Immediately after President Barack Obama announced Judge Sonia Sotomayer as his nominee to the Supreme Court, conservatives unleashed a torrent of snarky criticism led by their pit bull and spiritual guide, Rush Limbaugh. So shrill were the criticisms that it is no wonder that the party of "NO" is dwindling into the party of NO ONE!
With less than one quarter of the country identifying themselves as Republicans, the party is struggling to find its way. Today few Americans have empathy (pardon the expression conservatives) for what's left of the GOP, and no wonder. The notion that Judge Sotomayer practices "reverse discrimination" is absurd and reflects the Republican tendency to use scare tactics.
A key element of the attacks is Judge Sotomayer's 2001 speech made at the University of California, Berkeley, School of Law entitled, "Raising the Bar: Latino and Latina Presence in the Judiciary and the Struggle for Representation." At one point Judge Sotomayer said, "I would hope that a wise Latina woman with the richness of her experiences would more often than not reach a better conclusion than a white male who just hasn't lived that life."

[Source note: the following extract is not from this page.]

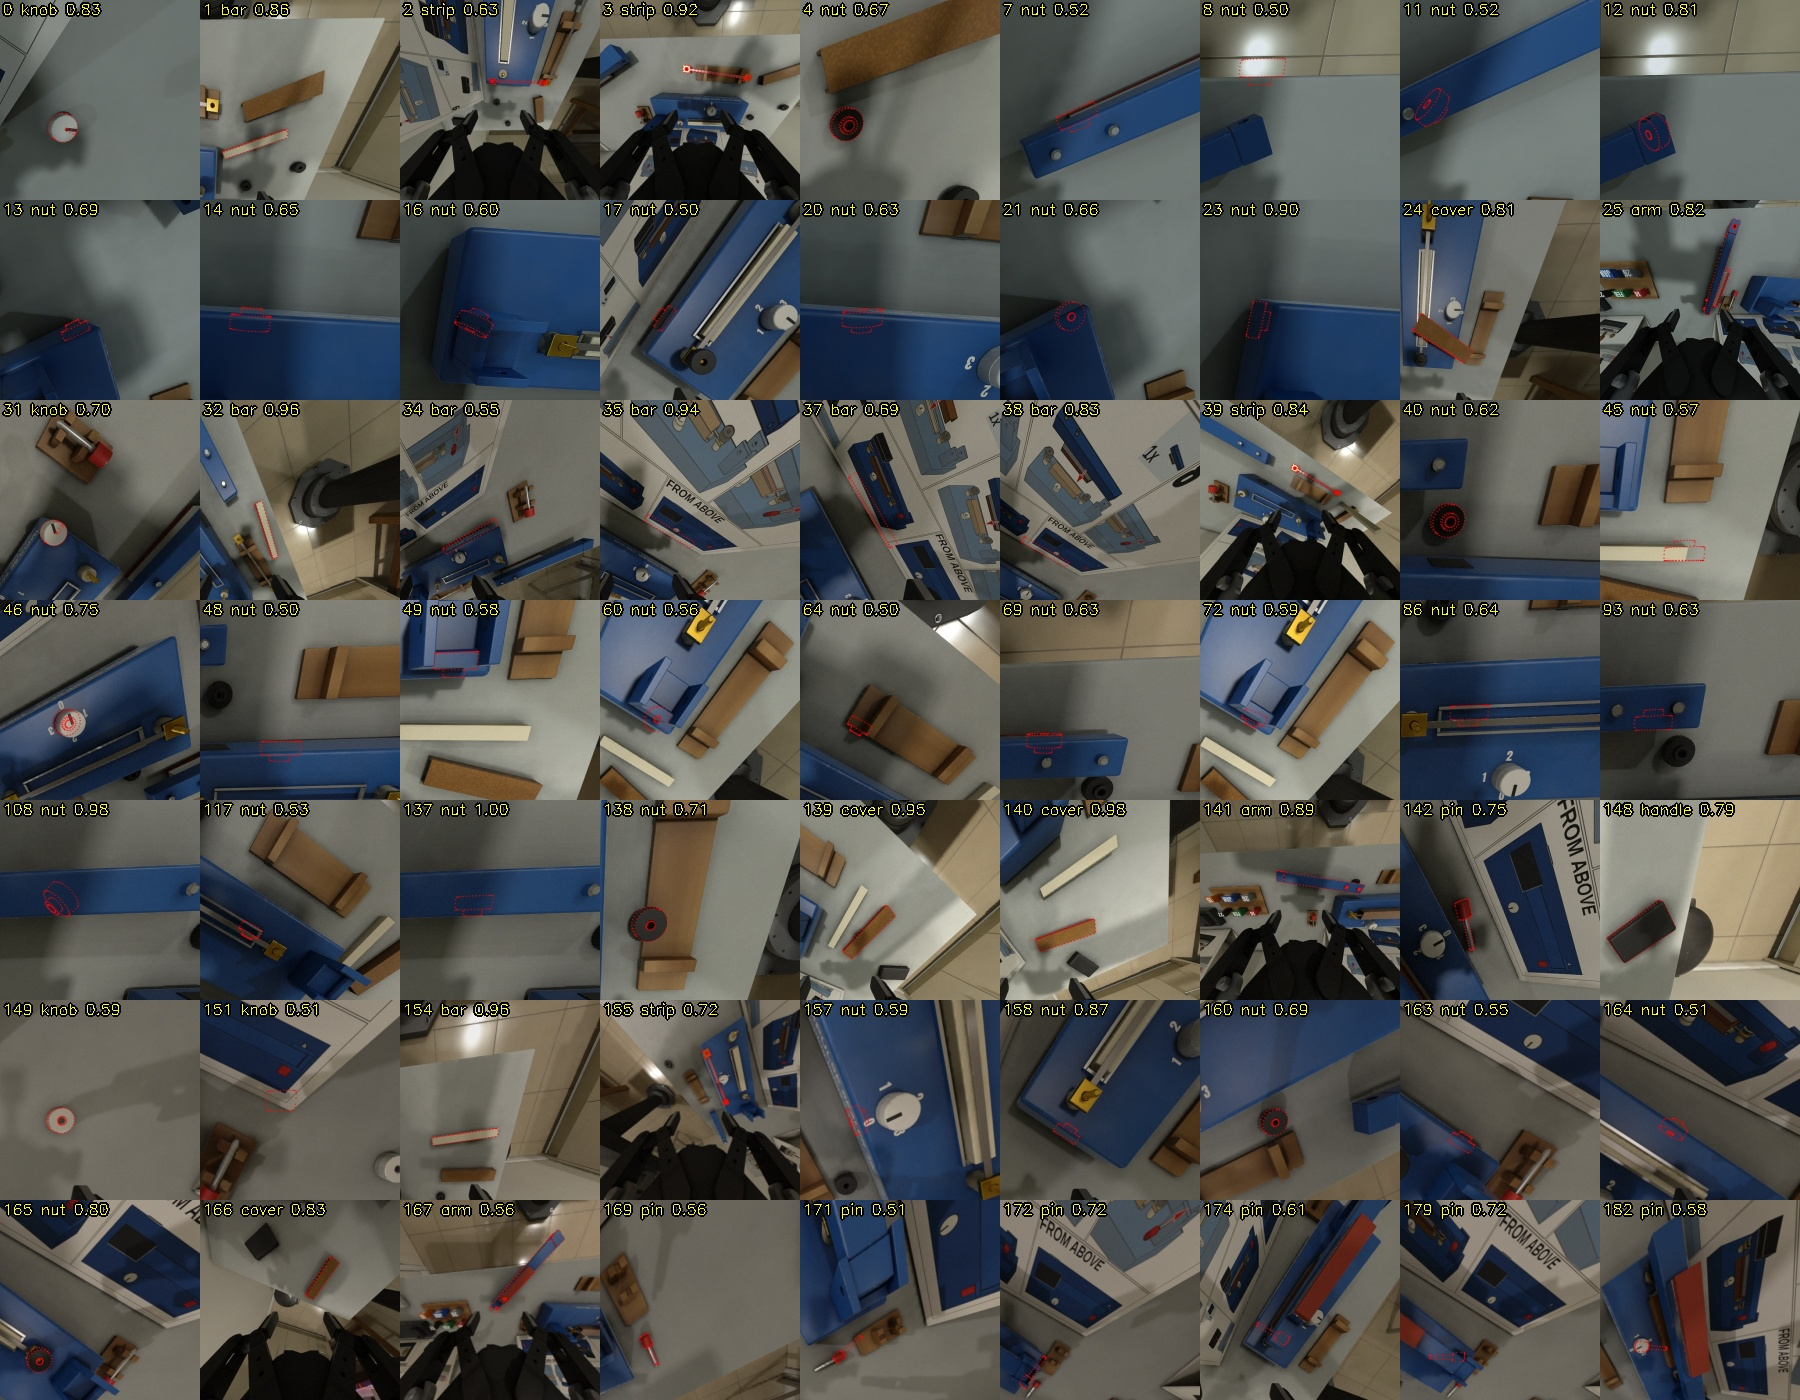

Conservatives have seized on this statement as evidence that she is racist. They do not understand that this is an aspirational statement, not a condemnation of white males. It is also an incomplete representation of what she said. The judge went on to say, "I am reminded each day that I render decisions that affect people concretely and that I owe them constant and complete vigilance in checking my assumptions, presumptions and perspectives and ensuring that to the extent that my limited abilities and capabilities permit me, that I reevaluate them and change as circumstances and cases before me requires. I can and do aspire to be greater than the sum total of my experiences but I accept my limitations. I willingly accept that we who judge must not deny the differences resulting from experience and heritage but attempt, as the Supreme Court suggests, continuously to judge when those opinions, sympathies and prejudices are appropriate."
Another criticism centers on Judge Sotomayor's role in a dispute between the city of New Haven and a group of white and Hispanic firefighters. Here she was on a three judge panel that unanimously ruled the city was within its right to throw out results of a promotional exam because too few minorities scored high enough. The decision relied on precedent not on judicial activism. The case, known as the New Haven 20, is now before the Supreme Court.
Conservatives also cite a speech Judge Sotomayer made at Duke University in 2005 as evidence she will make policy from the bench. She said, "Court of appeals is where policy is made. And I know this is on tape and I shouldn't say that because we don't make law." But they leave out or dismiss the follow on sentence, "I'm not promoting it, I'm not advocating it . . . " She went on to clarify her comment, "When you're on the district court, you're looking to do justice in the individual case, so you're looking much more to the facts of the case than you are to the application of the law because the application of the law is not precedential, so the facts control. On the court of appeals, you're looking to how the law is developing so that it will then be applied to a broad class of cases. So you're always thinking about the ramifications of this ruling on the next step of the development of the law."
Judge Sotomayer may have been blindsided by an anonymous quote that she in not really smart. The fact that she finished second in her class at Princeton University and edited the Yale Law Review seems to indicate the opposite. But that did not persuade Republican strategist Karl Rove from spouting this comment: "I know lots of stupid people who went to Ivy League schools." Never mind that his former boss, President George Bush, was barely an average student at Yale.
At best, these points will make for a lively discussion when Judge Sotomayer seeks confirmation before the Senate Judiciary Committee. But Republicans have to tread carefully or they risk alienating the few Hispanic supports they do have. There are already more Hispanics in the United States than there are Canadians in Canada. Soon there may be more Hispanics than Republicans.
Judge Sotomayer's life story is powerful and compelling. Raised in a Bronx housing project, she has had to overcome great obstacles to achieve success. Unless something more serious comes up, Judge Sotomayer will take her place on the Supreme Court. She will be the third woman and first Hispanic to serve her country as a justice. She is living the American dream.